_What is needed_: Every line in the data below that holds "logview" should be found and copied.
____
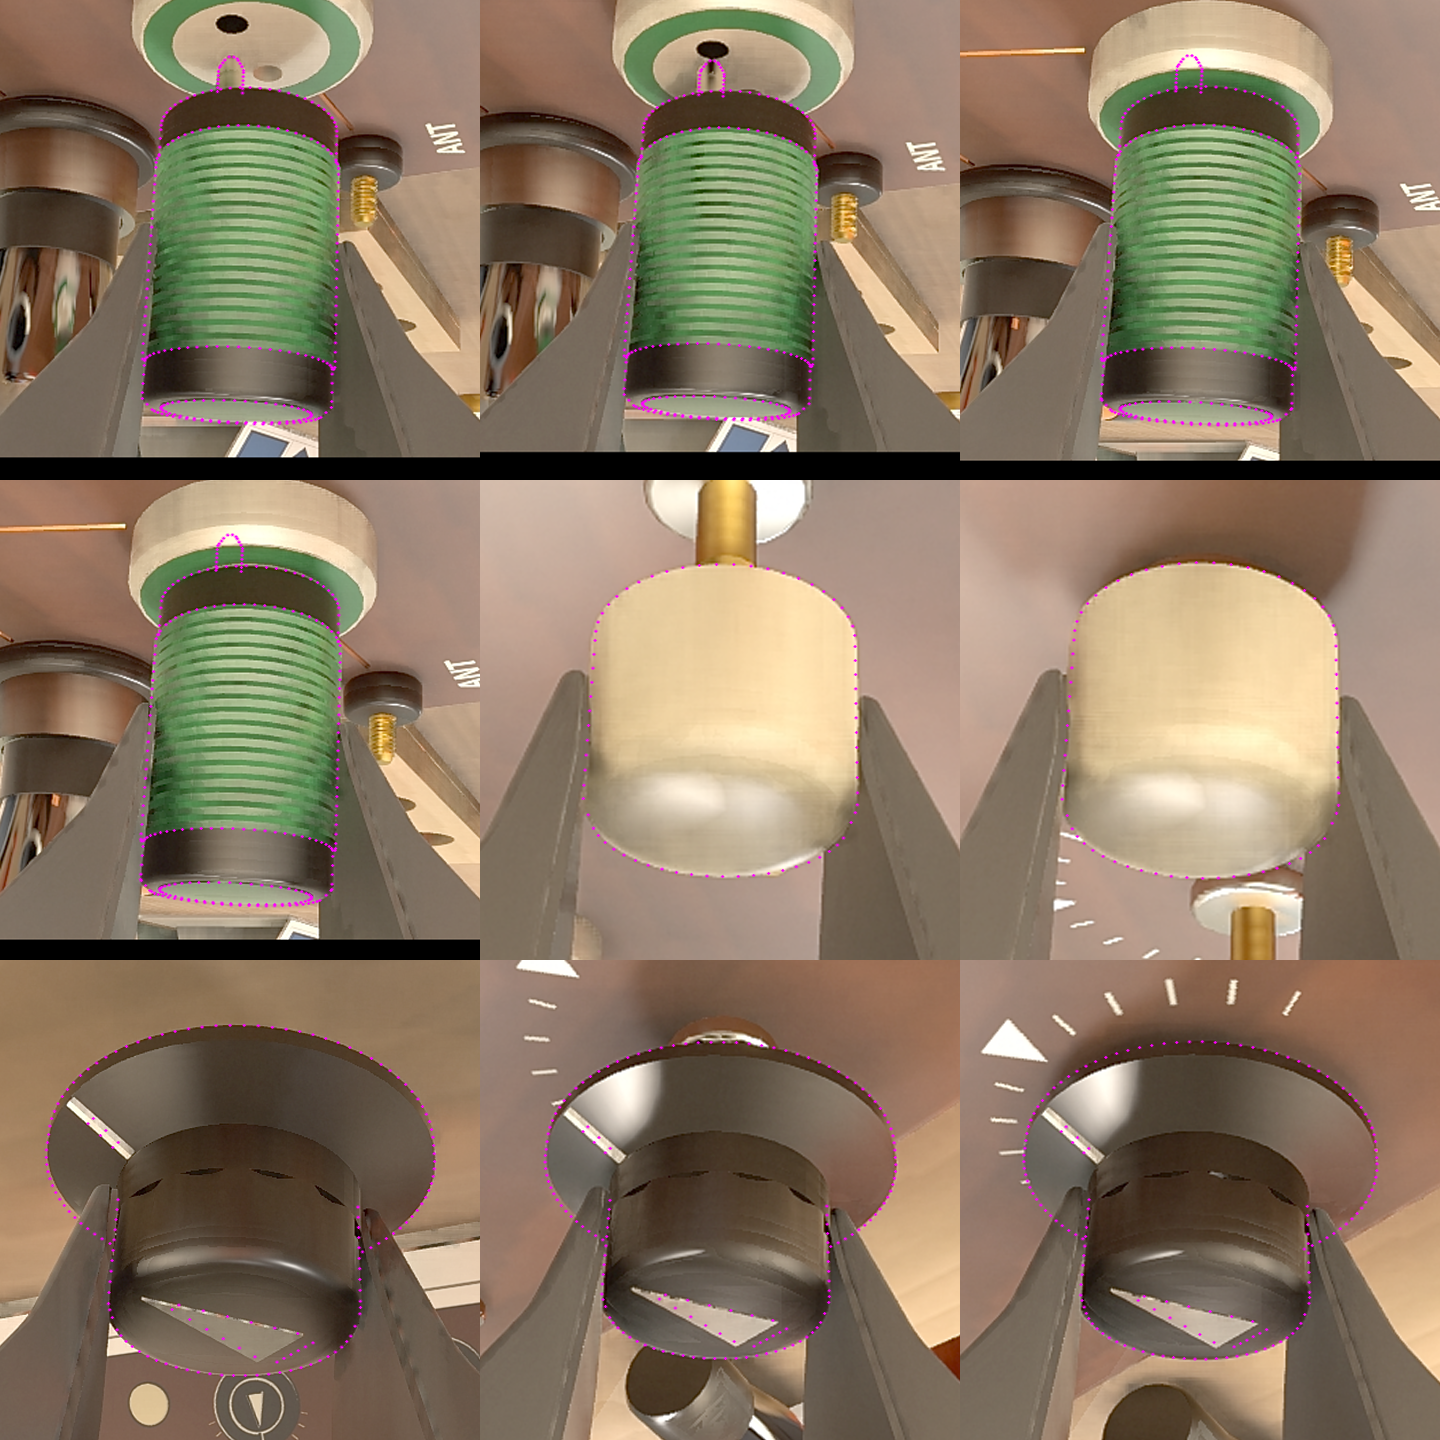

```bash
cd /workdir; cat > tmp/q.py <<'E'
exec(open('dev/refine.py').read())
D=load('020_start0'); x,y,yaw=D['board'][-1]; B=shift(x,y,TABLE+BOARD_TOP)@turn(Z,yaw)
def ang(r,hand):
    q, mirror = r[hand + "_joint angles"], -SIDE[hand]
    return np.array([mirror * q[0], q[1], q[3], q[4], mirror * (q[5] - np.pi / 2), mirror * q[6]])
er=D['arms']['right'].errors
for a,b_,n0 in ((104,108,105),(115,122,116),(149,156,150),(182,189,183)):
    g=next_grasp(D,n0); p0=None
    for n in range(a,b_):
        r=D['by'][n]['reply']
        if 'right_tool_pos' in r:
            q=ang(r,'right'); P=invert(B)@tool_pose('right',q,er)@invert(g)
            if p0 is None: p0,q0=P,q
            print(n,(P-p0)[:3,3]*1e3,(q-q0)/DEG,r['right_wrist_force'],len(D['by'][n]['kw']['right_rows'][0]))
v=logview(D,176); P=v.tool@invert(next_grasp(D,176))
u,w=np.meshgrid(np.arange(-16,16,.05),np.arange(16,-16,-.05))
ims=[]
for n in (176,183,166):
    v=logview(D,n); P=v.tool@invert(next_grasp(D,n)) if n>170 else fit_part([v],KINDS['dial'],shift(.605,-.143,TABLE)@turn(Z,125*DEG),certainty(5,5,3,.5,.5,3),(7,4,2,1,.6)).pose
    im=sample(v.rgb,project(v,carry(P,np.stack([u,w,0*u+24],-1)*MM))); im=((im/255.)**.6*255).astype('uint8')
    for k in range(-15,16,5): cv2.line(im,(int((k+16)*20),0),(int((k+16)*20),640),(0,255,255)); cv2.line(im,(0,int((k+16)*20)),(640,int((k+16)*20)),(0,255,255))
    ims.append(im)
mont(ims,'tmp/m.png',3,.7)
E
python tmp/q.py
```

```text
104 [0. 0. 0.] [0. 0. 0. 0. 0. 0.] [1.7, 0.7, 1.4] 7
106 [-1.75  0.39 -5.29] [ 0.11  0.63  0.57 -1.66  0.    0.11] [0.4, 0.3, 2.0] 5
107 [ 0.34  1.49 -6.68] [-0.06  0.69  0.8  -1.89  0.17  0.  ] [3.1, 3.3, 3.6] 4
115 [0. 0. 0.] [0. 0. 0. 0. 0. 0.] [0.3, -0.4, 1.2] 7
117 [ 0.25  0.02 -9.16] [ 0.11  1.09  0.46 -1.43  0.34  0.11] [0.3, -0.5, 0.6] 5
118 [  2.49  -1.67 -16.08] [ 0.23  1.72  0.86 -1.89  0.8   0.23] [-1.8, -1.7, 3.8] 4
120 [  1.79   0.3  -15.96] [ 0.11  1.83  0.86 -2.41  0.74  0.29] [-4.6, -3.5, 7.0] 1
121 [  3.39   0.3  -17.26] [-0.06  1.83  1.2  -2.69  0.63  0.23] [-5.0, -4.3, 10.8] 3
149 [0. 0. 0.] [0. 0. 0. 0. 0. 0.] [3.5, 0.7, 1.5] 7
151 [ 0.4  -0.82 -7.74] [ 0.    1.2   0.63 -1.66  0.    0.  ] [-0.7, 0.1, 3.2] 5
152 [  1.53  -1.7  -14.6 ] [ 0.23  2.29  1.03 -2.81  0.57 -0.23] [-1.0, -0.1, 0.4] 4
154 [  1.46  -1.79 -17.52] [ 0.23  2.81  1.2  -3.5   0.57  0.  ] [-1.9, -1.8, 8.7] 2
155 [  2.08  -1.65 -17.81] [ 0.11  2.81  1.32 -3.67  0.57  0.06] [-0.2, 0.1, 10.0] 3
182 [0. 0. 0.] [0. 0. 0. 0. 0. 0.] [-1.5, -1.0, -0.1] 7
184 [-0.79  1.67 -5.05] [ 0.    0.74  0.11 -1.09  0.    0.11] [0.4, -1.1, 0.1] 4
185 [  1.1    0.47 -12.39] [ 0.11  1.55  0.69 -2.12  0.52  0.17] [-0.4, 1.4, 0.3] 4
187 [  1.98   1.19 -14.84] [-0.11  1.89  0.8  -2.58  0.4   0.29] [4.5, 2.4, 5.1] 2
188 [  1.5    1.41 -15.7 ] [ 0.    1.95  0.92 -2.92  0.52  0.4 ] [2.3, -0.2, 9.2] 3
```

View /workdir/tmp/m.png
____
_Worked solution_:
v=logview(D,176); P=v.tool@invert(next_grasp(D,176))
    v=logview(D,n); P=v.tool@invert(next_grasp(D,n)) if n>170 else fit_part([v],KINDS['dial'],shift(.605,-.143,TABLE)@turn(Z,125*DEG),certainty(5,5,3,.5,.5,3),(7,4,2,1,.6)).pose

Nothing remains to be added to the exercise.